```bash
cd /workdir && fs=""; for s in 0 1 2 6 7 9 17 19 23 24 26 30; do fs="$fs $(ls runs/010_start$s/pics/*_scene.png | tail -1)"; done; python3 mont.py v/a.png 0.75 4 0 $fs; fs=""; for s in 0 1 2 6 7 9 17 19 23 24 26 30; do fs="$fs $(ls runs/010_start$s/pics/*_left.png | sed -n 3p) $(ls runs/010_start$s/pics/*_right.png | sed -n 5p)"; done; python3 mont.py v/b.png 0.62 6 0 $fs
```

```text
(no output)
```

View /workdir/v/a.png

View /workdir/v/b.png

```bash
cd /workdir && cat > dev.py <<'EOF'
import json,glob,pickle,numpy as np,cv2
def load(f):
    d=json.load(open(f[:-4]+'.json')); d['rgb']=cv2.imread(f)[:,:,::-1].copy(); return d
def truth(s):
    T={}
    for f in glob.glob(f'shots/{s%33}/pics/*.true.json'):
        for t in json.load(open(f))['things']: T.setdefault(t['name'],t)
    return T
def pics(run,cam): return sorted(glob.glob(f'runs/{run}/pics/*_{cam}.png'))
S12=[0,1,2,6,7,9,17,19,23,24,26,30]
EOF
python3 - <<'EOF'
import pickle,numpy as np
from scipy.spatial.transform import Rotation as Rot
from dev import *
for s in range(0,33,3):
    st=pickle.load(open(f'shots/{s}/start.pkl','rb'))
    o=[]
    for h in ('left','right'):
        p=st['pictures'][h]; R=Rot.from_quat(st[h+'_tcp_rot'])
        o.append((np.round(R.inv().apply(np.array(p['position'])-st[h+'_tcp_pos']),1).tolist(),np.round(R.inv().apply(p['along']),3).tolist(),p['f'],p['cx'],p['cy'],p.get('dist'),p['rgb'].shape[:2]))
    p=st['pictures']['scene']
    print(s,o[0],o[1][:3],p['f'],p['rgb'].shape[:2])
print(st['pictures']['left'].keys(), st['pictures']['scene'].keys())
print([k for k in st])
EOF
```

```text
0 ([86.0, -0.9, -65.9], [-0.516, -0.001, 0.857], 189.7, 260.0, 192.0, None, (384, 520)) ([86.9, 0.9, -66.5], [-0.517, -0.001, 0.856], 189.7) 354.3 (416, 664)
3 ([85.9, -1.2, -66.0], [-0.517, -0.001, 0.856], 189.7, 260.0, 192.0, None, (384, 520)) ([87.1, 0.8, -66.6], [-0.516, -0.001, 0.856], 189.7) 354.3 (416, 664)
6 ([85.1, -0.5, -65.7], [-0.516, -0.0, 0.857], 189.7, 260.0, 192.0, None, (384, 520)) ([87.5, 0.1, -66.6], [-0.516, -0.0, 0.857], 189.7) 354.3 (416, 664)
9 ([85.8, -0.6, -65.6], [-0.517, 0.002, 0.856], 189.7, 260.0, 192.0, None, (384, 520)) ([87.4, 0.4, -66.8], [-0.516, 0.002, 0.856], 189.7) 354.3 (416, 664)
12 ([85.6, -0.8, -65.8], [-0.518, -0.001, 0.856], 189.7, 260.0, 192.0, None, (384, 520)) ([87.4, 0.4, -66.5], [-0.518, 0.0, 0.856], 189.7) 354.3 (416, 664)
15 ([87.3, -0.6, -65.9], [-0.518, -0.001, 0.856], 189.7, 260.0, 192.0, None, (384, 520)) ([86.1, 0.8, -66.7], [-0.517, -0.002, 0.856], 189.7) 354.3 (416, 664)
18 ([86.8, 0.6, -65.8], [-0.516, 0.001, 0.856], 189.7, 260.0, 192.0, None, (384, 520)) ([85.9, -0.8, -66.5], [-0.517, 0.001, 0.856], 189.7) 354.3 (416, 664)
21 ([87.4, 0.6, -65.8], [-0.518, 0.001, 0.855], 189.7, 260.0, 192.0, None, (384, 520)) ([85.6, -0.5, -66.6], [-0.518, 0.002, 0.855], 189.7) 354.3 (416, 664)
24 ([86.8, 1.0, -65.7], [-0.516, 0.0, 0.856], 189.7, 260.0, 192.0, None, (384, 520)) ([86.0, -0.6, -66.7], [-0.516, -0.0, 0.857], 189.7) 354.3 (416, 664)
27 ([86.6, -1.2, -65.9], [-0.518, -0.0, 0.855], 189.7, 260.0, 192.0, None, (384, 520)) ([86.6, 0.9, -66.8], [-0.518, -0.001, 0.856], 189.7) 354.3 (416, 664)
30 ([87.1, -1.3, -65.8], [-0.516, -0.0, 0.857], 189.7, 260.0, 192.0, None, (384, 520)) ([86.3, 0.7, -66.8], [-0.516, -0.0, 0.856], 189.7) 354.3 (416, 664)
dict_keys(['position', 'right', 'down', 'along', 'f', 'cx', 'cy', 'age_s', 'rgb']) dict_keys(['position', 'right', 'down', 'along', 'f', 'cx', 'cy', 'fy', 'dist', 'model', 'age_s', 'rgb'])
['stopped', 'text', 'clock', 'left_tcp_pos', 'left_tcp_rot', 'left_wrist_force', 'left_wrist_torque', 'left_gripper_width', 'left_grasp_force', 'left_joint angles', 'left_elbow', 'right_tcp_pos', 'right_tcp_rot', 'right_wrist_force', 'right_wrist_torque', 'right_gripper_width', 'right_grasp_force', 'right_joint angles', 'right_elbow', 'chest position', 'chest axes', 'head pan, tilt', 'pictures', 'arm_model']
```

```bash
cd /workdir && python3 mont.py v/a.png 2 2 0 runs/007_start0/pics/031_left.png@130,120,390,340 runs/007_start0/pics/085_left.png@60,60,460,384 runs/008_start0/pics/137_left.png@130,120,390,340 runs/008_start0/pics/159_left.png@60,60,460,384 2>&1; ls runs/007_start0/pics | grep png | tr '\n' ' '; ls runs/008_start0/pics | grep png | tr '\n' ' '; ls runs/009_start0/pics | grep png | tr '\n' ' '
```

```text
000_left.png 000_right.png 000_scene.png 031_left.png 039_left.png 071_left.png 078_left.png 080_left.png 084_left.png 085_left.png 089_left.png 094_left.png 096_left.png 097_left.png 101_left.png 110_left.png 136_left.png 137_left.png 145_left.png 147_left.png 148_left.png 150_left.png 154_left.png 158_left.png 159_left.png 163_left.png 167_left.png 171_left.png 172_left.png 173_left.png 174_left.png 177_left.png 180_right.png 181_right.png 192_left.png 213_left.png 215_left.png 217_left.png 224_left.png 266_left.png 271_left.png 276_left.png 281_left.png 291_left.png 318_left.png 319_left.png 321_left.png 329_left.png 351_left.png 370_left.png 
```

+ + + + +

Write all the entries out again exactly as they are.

```bash
cd /workdir && fs=""; for s in 0 1 2 6 7 9 17 19 23 24 26 30; do fs="$fs $(ls runs/010_start$s/pics/*_scene.png | tail -1)"; done; python3 mont.py v/a.png 0.75 4 0 $fs; fs=""; for s in 0 1 2 6 7 9 17 19 23 24 26 30; do fs="$fs $(ls runs/010_start$s/pics/*_left.png | sed -n 3p) $(ls runs/010_start$s/pics/*_right.png | sed -n 5p)"; done; python3 mont.py v/b.png 0.62 6 0 $fs
```

```text
(no output)
```

View /workdir/v/a.png

View /workdir/v/b.png

```bash
cd /workdir && cat > dev.py <<'EOF'
import json,glob,pickle,numpy as np,cv2
def load(f):
    d=json.load(open(f[:-4]+'.json')); d['rgb']=cv2.imread(f)[:,:,::-1].copy(); return d
def truth(s):
    T={}
    for f in glob.glob(f'shots/{s%33}/pics/*.true.json'):
        for t in json.load(open(f))['things']: T.setdefault(t['name'],t)
    return T
def pics(run,cam): return sorted(glob.glob(f'runs/{run}/pics/*_{cam}.png'))
S12=[0,1,2,6,7,9,17,19,23,24,26,30]
EOF
python3 - <<'EOF'
import pickle,numpy as np
from scipy.spatial.transform import Rotation as Rot
from dev import *
for s in range(0,33,3):
    st=pickle.load(open(f'shots/{s}/start.pkl','rb'))
    o=[]
    for h in ('left','right'):
        p=st['pictures'][h]; R=Rot.from_quat(st[h+'_tcp_rot'])
        o.append((np.round(R.inv().apply(np.array(p['position'])-st[h+'_tcp_pos']),1).tolist(),np.round(R.inv().apply(p['along']),3).tolist(),p['f'],p['cx'],p['cy'],p.get('dist'),p['rgb'].shape[:2]))
    p=st['pictures']['scene']
    print(s,o[0],o[1][:3],p['f'],p['rgb'].shape[:2])
print(st['pictures']['left'].keys(), st['pictures']['scene'].keys())
print([k for k in st])
EOF
```

```text
0 ([86.0, -0.9, -65.9], [-0.516, -0.001, 0.857], 189.7, 260.0, 192.0, None, (384, 520)) ([86.9, 0.9, -66.5], [-0.517, -0.001, 0.856], 189.7) 354.3 (416, 664)
3 ([85.9, -1.2, -66.0], [-0.517, -0.001, 0.856], 189.7, 260.0, 192.0, None, (384, 520)) ([87.1, 0.8, -66.6], [-0.516, -0.001, 0.856], 189.7) 354.3 (416, 664)
6 ([85.1, -0.5, -65.7], [-0.516, -0.0, 0.857], 189.7, 260.0, 192.0, None, (384, 520)) ([87.5, 0.1, -66.6], [-0.516, -0.0, 0.857], 189.7) 354.3 (416, 664)
9 ([85.8, -0.6, -65.6], [-0.517, 0.002, 0.856], 189.7, 260.0, 192.0, None, (384, 520)) ([87.4, 0.4, -66.8], [-0.516, 0.002, 0.856], 189.7) 354.3 (416, 664)
12 ([85.6, -0.8, -65.8], [-0.518, -0.001, 0.856], 189.7, 260.0, 192.0, None, (384, 520)) ([87.4, 0.4, -66.5], [-0.518, 0.0, 0.856], 189.7) 354.3 (416, 664)
15 ([87.3, -0.6, -65.9], [-0.518, -0.001, 0.856], 189.7, 260.0, 192.0, None, (384, 520)) ([86.1, 0.8, -66.7], [-0.517, -0.002, 0.856], 189.7) 354.3 (416, 664)
18 ([86.8, 0.6, -65.8], [-0.516, 0.001, 0.856], 189.7, 260.0, 192.0, None, (384, 520)) ([85.9, -0.8, -66.5], [-0.517, 0.001, 0.856], 189.7) 354.3 (416, 664)
21 ([87.4, 0.6, -65.8], [-0.518, 0.001, 0.855], 189.7, 260.0, 192.0, None, (384, 520)) ([85.6, -0.5, -66.6], [-0.518, 0.002, 0.855], 189.7) 354.3 (416, 664)
24 ([86.8, 1.0, -65.7], [-0.516, 0.0, 0.856], 189.7, 260.0, 192.0, None, (384, 520)) ([86.0, -0.6, -66.7], [-0.516, -0.0, 0.857], 189.7) 354.3 (416, 664)
27 ([86.6, -1.2, -65.9], [-0.518, -0.0, 0.855], 189.7, 260.0, 192.0, None, (384, 520)) ([86.6, 0.9, -66.8], [-0.518, -0.001, 0.856], 189.7) 354.3 (416, 664)
30 ([87.1, -1.3, -65.8], [-0.516, -0.0, 0.857], 189.7, 260.0, 192.0, None, (384, 520)) ([86.3, 0.7, -66.8], [-0.516, -0.0, 0.856], 189.7) 354.3 (416, 664)
dict_keys(['position', 'right', 'down', 'along', 'f', 'cx', 'cy', 'age_s', 'rgb']) dict_keys(['position', 'right', 'down', 'along', 'f', 'cx', 'cy', 'fy', 'dist', 'model', 'age_s', 'rgb'])
['stopped', 'text', 'clock', 'left_tcp_pos', 'left_tcp_rot', 'left_wrist_force', 'left_wrist_torque', 'left_gripper_width', 'left_grasp_force', 'left_joint angles', 'left_elbow', 'right_tcp_pos', 'right_tcp_rot', 'right_wrist_force', 'right_wrist_torque', 'right_gripper_width', 'right_grasp_force', 'right_joint angles', 'right_elbow', 'chest position', 'chest axes', 'head pan, tilt', 'pictures', 'arm_model']
```

```bash
cd /workdir && python3 mont.py v/a.png 2 2 0 runs/007_start0/pics/031_left.png@130,120,390,340 runs/007_start0/pics/085_left.png@60,60,460,384 runs/008_start0/pics/137_left.png@130,120,390,340 runs/008_start0/pics/159_left.png@60,60,460,384 2>&1; ls runs/007_start0/pics | grep png | tr '\n' ' '; ls runs/008_start0/pics | grep png | tr '\n' ' '; ls runs/009_start0/pics | grep png | tr '\n' ' '
```

```text
000_left.png 000_right.png 000_scene.png 031_left.png 039_left.png 071_left.png 078_left.png 080_left.png 084_left.png 085_left.png 089_left.png 094_left.png 096_left.png 097_left.png 101_left.png 110_left.png 136_left.png 137_left.png 145_left.png 147_left.png 148_left.png 150_left.png 154_left.png 158_left.png 159_left.png 163_left.png 167_left.png 171_left.png 172_left.png 173_left.png 174_left.png 177_left.png 180_right.png 181_right.png 192_left.png 213_left.png 215_left.png 217_left.png 224_left.png 266_left.png 271_left.png 276_left.png 281_left.png 291_left.png 318_left.png 319_left.png 321_left.png 329_left.png 351_left.png 370_left.png 
```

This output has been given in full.